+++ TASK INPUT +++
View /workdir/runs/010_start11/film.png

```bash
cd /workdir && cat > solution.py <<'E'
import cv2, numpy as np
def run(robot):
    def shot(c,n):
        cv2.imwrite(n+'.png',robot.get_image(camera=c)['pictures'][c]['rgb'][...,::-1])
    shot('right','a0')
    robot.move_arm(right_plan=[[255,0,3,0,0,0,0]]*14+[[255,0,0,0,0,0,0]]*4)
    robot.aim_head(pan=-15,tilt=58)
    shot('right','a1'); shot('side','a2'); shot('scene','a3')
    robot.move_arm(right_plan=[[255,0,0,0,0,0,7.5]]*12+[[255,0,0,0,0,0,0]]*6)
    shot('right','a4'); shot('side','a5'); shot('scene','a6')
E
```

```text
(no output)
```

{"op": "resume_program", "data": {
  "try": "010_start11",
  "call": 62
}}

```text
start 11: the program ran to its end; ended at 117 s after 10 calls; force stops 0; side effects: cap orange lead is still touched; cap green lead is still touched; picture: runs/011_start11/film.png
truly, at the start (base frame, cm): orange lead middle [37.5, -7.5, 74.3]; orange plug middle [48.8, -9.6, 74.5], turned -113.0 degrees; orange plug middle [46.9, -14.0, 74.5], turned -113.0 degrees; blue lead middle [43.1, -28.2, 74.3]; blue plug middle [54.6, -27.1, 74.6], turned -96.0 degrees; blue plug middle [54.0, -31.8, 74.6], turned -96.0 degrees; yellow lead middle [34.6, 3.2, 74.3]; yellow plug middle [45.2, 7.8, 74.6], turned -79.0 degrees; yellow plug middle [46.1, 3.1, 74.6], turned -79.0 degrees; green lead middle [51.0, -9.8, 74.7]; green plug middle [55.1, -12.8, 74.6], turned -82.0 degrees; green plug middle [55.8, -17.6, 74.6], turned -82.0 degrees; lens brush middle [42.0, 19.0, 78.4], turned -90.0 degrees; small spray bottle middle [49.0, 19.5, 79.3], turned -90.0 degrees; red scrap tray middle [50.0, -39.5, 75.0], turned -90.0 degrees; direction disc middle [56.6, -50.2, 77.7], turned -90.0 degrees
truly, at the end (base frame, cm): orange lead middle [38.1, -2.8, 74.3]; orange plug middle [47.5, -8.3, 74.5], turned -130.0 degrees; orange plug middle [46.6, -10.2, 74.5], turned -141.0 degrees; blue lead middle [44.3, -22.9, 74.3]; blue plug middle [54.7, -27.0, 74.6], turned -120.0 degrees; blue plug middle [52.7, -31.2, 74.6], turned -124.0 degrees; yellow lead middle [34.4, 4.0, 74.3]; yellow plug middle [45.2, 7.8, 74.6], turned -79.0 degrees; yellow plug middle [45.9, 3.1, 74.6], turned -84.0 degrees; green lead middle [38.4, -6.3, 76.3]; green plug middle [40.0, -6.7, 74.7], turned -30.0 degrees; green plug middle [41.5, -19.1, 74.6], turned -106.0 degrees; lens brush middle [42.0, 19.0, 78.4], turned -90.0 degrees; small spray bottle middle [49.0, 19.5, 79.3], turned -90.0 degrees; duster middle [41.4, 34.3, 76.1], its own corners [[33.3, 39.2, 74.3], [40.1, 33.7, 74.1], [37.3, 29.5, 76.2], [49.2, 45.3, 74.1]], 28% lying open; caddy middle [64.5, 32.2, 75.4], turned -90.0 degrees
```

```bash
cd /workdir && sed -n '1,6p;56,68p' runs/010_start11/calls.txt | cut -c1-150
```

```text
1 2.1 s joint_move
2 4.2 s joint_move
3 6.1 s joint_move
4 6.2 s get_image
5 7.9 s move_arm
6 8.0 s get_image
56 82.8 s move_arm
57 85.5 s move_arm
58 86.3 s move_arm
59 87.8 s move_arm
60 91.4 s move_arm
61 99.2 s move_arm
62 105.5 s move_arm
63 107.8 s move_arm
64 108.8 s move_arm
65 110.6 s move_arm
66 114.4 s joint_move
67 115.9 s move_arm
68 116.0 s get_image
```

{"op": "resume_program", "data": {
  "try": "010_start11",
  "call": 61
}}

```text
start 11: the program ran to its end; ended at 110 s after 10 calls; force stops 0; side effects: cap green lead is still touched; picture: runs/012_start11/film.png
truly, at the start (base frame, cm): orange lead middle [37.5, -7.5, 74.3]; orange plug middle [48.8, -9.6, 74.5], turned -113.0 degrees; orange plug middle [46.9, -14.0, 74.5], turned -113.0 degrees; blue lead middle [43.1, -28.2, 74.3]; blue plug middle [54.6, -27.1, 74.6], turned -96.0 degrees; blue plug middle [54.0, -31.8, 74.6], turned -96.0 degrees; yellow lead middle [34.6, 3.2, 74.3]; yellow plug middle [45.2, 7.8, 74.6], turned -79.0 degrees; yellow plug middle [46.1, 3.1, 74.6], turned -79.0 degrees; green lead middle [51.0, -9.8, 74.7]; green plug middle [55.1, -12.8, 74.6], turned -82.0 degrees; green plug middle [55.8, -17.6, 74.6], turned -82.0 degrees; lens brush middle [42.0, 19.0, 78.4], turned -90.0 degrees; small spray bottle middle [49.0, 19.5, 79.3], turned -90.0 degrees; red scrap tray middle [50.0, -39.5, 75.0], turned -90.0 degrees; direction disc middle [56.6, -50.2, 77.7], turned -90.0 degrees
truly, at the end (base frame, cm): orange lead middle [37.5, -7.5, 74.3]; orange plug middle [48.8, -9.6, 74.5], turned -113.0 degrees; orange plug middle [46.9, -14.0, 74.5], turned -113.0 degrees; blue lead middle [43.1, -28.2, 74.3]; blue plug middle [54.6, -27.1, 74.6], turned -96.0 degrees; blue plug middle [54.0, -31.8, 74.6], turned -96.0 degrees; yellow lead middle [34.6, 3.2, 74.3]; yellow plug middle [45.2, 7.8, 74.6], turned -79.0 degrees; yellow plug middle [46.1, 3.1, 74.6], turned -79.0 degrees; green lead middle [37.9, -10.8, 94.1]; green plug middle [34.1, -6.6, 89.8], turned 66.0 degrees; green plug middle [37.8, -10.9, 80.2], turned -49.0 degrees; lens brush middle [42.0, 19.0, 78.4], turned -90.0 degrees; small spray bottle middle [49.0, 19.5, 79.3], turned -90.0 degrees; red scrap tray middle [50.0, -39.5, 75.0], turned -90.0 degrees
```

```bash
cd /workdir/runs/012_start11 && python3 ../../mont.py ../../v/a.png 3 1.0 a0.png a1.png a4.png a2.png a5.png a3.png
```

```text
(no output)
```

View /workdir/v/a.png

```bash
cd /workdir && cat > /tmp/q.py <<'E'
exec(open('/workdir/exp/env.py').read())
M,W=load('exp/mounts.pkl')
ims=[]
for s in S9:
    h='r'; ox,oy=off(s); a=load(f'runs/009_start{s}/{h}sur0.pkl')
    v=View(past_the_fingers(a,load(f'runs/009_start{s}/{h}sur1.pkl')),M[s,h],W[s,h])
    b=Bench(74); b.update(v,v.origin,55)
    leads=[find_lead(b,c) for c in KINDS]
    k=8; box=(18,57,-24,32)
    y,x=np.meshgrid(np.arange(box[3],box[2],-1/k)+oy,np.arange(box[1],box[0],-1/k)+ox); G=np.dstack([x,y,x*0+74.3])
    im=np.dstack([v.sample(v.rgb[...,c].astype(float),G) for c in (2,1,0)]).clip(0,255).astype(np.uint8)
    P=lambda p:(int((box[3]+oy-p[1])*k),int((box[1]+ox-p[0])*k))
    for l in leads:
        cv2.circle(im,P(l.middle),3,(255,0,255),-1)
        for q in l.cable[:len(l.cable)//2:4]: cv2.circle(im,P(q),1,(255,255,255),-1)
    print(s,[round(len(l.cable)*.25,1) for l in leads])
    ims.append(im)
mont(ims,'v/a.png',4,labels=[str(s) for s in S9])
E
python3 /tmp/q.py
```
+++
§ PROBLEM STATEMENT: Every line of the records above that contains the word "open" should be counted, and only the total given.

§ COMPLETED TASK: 2